2 September 2011 - Superior A.R.T, the center of Assisted Reproduction Technology and Preimplantation Genetic Diagnosis, announced the first time of success in Thailand of implementing Pre-implantation Genetic Diagnosis (PGD) using Polymerase Chain Reaction (PCR) technology to screen for Thalassemia status with HLA matching between siblings.
Sarayuth Assamakorn, Chief Operating Officer of Superior A.R.T. the center of Assisted Reproduction Technology and Preimplantation Genetic Diagnosis said in the press conference, " Superior A.R.T is one of the most modern assisted reproduction technology center in Asia from the collaboration between Thai doctors who specialize in assisted reproduction technology and Sydney IVF, the leading center for assisted reproduction and genetic testing in Australia, which is globally well-known as a world-leader for the technology of blastocyst culture and pre-implantation genetic testing. Currently, we have treated patients with problems of fertility challange and those who are fertile but at risk of transmitting genetic diseases to their babies. Our success rate comply with international standards. This time, it is another great success for our team which comprises of fertility specialist, embryologist and geneticist in assisting a couples at risk of conceiving babies affected with thalassemia to achieve a healthy baby who is also capable of giving cord blood stem cells to treat his/her sibling with thalassemia who is waiting to have bone marrow transplant. In our view, this is to expand the benefit of IVF with PGD to those who does not have fertility problem but required a genetic screening. More interesting in this case, besides unaffected with thalassemia, he/she is a full matched to the sick child to provide cord blood stem cell for the cure of Thalassemia of the sick child. This is novel to Thai medical society. At the end, we hope that Superior A. R. T. will be at the forefront for pre-implantation diagnosis technology in the world. We have developed a laboratory able to screen for many other genetic diseases with more and more interesting cases everyday. We are well trustec by local and overseas patients ”

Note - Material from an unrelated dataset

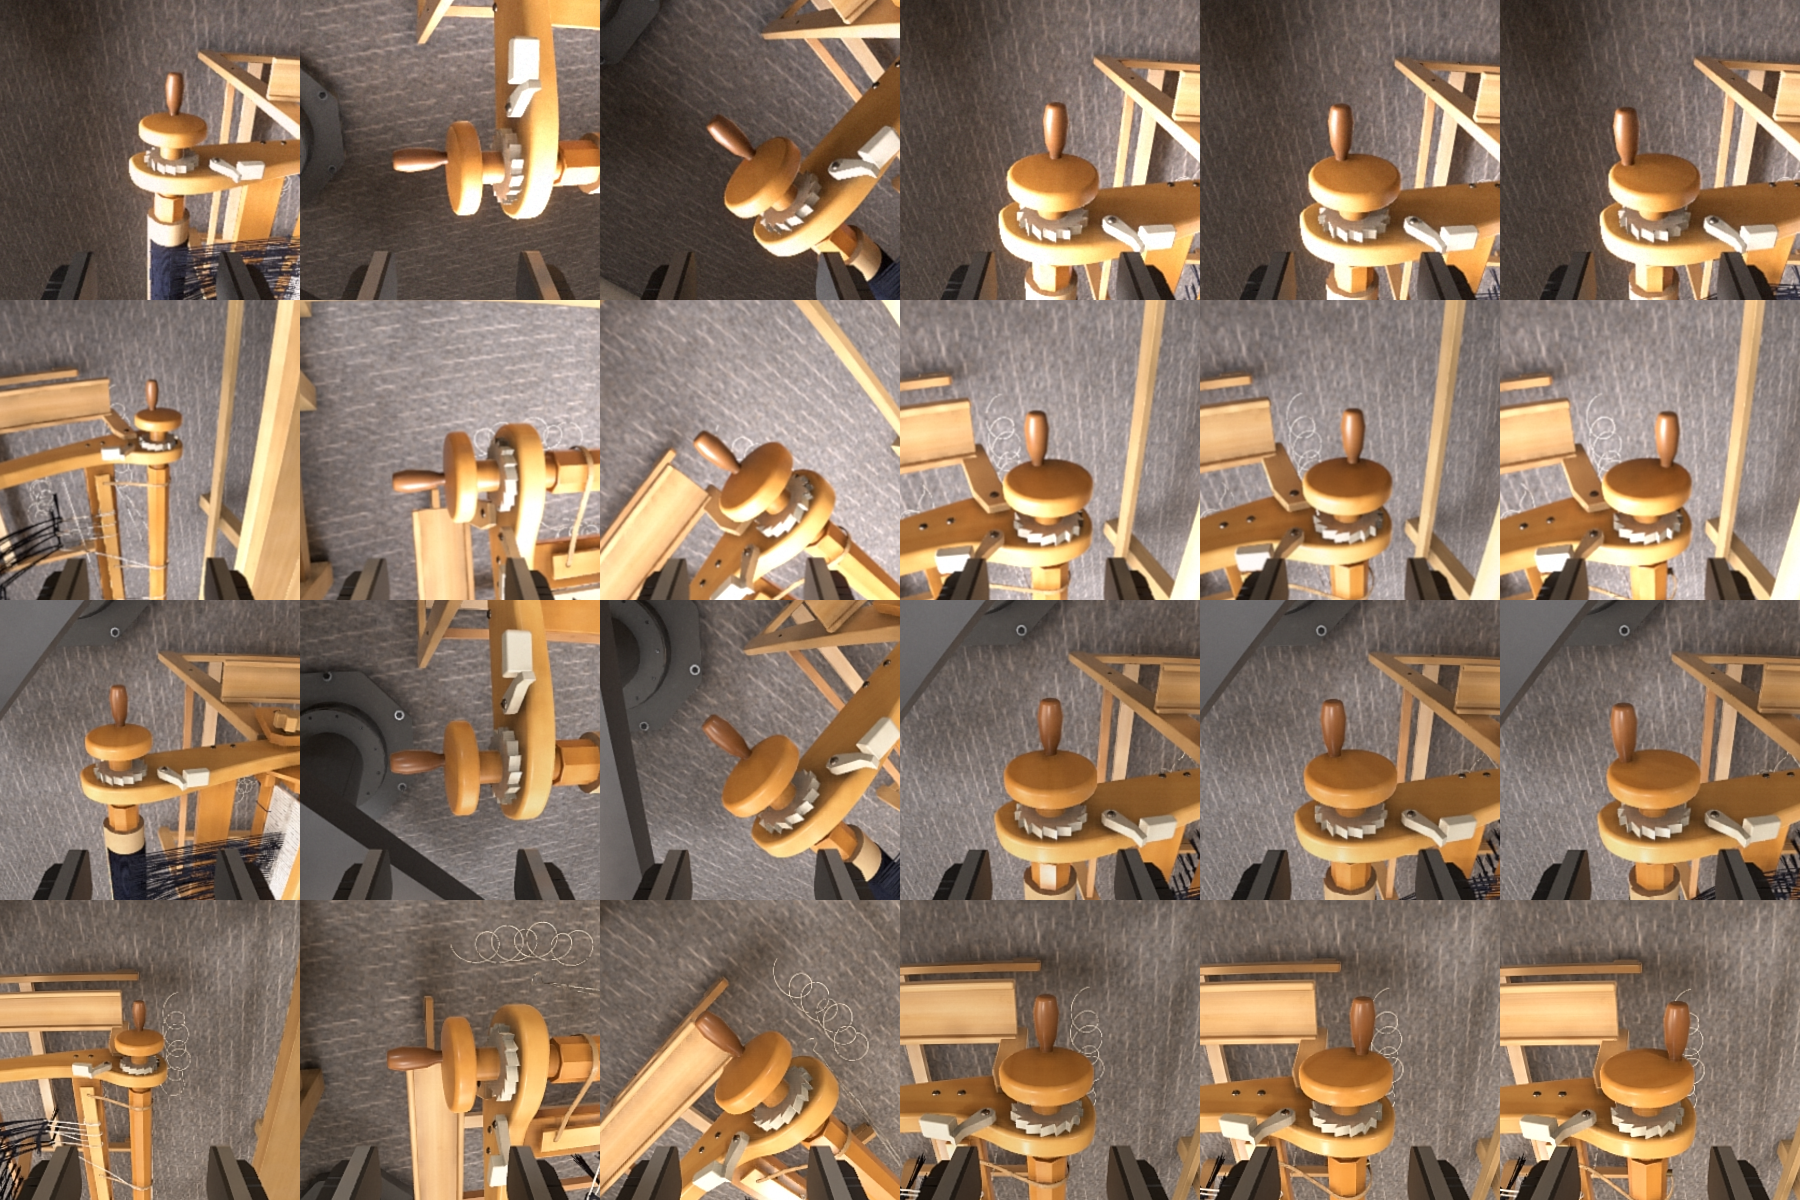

Somjate Manipalviratn, M.D. , Clinical Director of Superior A.R.T. said “Current statistics of the prevalence of Thalassemia carriers stands at about 30-40 percent of the Thai population. The babies born affected with Thalassemia are around 10,000 new cases per year, which could be burden to family and society. These newborns conceived from fathers and mothers who are Thalassemic carriers. For this case, the couple have a child suffering from beta Thalassemia who requires monthly blood transfusion and iron chelating medication. This supporting treatment will be life-long unless the child can get bone marrow transplantation from the donor with matched donor. However, it is very difficult to find stem cells that is matched with the child for the use of treatment. Currently, with advance technology and a team of experts at Superior A. R. T. , we can do genetic diagnosis by
Preimplantation Genetic Diagnosis (PGD) technique using Polymerase Chain Reaction (PCR) to screen out embryos affected with thalassemia as well as to match HLA of the embryo with the sick child. Once we get an embryo which is unaffected with thalassemia and HLA matched with the sick child, we transfer that embryo back to the uterus to implant and result in normal pregnancy. With this technology, we can assure parents that the next child will not be affected with thalassemia and can provide the cord blood stem cells to treat the currently sick child who requires monthly blood transfusion. At birth, we will collect cord blood stem cells from umbilical cord to transplant to the sick child to cure her thalassemia. This will be the next chapter of IVF to be used as a way to treat sick child in addition to helping parents to avoid conceiving babies affected with thalassemia. We are proud to announce this novel achievement to Thai medical society.
Pagawadee Ketcharoon, embryologist of Superior A.R.T. a key member to the success of this case said “ As an embryologist, we have to culture embryo with high quality for the purpose of genetic testing as only good quality embryos (blastocyst) can be biopsied for genetic testing.” Pannatee Sanpong, the geneticist of Superior A.R.T. added “ after we receive the cell sample from the embryologist we have to analyze the thalassemia status and HLA type of the embryos to give the information to the doctor, embryologist and patient upon which embryo is the right embryo to transfer. Actually, the geneticist will have to work on the preparation of test kit for each particular couples before the doctor can start the ICSI process with the patient.”
The key to prevent thalassemia is to screen the population of the thalassemic status of themselves and identify couples at risk of conceiving babies affected with thalassemia. Once the couples at risk are identified, they should be offered an option for pre-implantation genetic diagnosis to avoid conceiving babies affected with thalassemia as “prevention is better (and easier) than cure”.